President Donald Trump said on Twitter U.S. officials are “trying to negotiate a level playing field on trade.”

Raymond Yeung, a senior economist for Greater China at the Australia and New Zealand Banking Group, says if the two sides can at least agree to keep talking with each other that would be big progress.

The policy clearly sets goals for domestic industries to dominate over foreign players in the Chinese market and globally.
Donald Trump, Wikimedia Commons

“I think it is too demanding to expect that both sides can come up with an agreement or an announcement or sign a deal,” Yeung said. “But if they are able to promise that they are willing to sit down and continue the dialogue and try and resolve their differences, at least that would signal that the relationship between the two governments is warming up.”

Differences over trade policy and market access have been a persistent concern for the United States and other foreign investors in China. In recent weeks, the debate has become even more heated with President Trump threatening to slap a long $50 billion list of tariffs on Chinese goods to punish Beijing for what his administration calls its unfair trade practices: forced technology transfer, intellectual property rights and state subsidies for technology development.

Beijing has denied Washington’s accusations and insists its market is opening. It recently pledged to do away with a 25 percent tariff on imported foreign cars, albeit by 2022. The Chinese government has also responded with threats of its own, saying that if the U.S. presses ahead with tariffs it will respond in kind.

The seven-member U.S. delegation is led by Treasury Secretary Steven Mnuchin and is meeting with a group of Chinese officials led by Chinese Vice Premier Liu He, a close aide to China’s president, Xi Jinping.

Although it is difficult to predict how the meetings will turn out, Liao Qun, chief economist at China CITIC Bank International, says it is a positive sign that both sides have a desire to sit down and negotiate. How much can be accomplished, depends on Washington, he says.

“It depends on how big Washington’s expectations are and how big its demands for reform and opening up of the Chinese market,” Liao says. “China will make some concessions, but if Washington’s appetite is too big, that will be tough for Beijing to accept.”

Beijing has characterized President Trump’s threats to tax exports and attack the government’s policies as an attempt to contain China and force the Chinese market to become more open, something that officials and state media have repeatedly stressed will never happen.
Xi Jinping, wikimedia commons

Since Xi Jinping rose to power in 2012, China has taken big steps to increase the central government and the communist party’s control over the economy and business, even as Beijing pledges to continue to further open its markets.

In 2015, the government unveiled a key policy plan called Made in China 2025, a plan that aims to make China dominant in 10 major next generation industries from robotics to electric cars, artificial intelligence, bio-tech and aerospace, among others. An investigation by the Trump administration into China’s unfair trade practices mentions the policy more than 100 times.

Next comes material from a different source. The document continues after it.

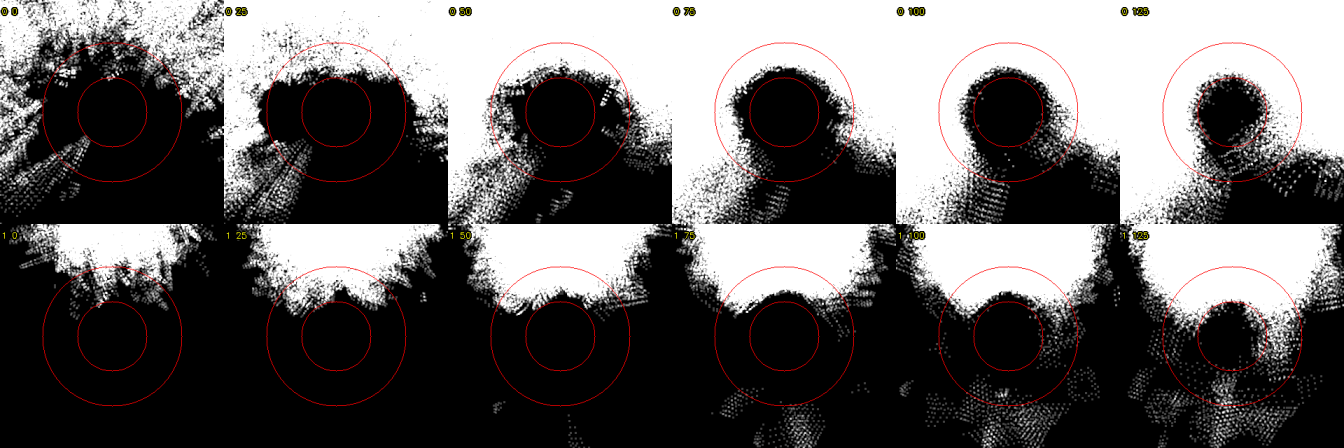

The policy clearly sets goals for domestic industries to dominate over foreign players in the Chinese market and globally. Beijing has characterized President Trump’s threats to tax exports and attack the government’s policies as an attempt to contain China and force the Chinese market to become more open, something that officials and state media have repeatedly stressed will never happen.

Bridging such a huge gap during two days of talks will be difficult, says Christopher Balding, a professor at Peking University’s HSBC Business School.

“I would be somewhat surprised if there was any real change in the negotiating stance of either party. Specifically China, they don’t want to open their markets, that’s the fundamental point,” Balding says.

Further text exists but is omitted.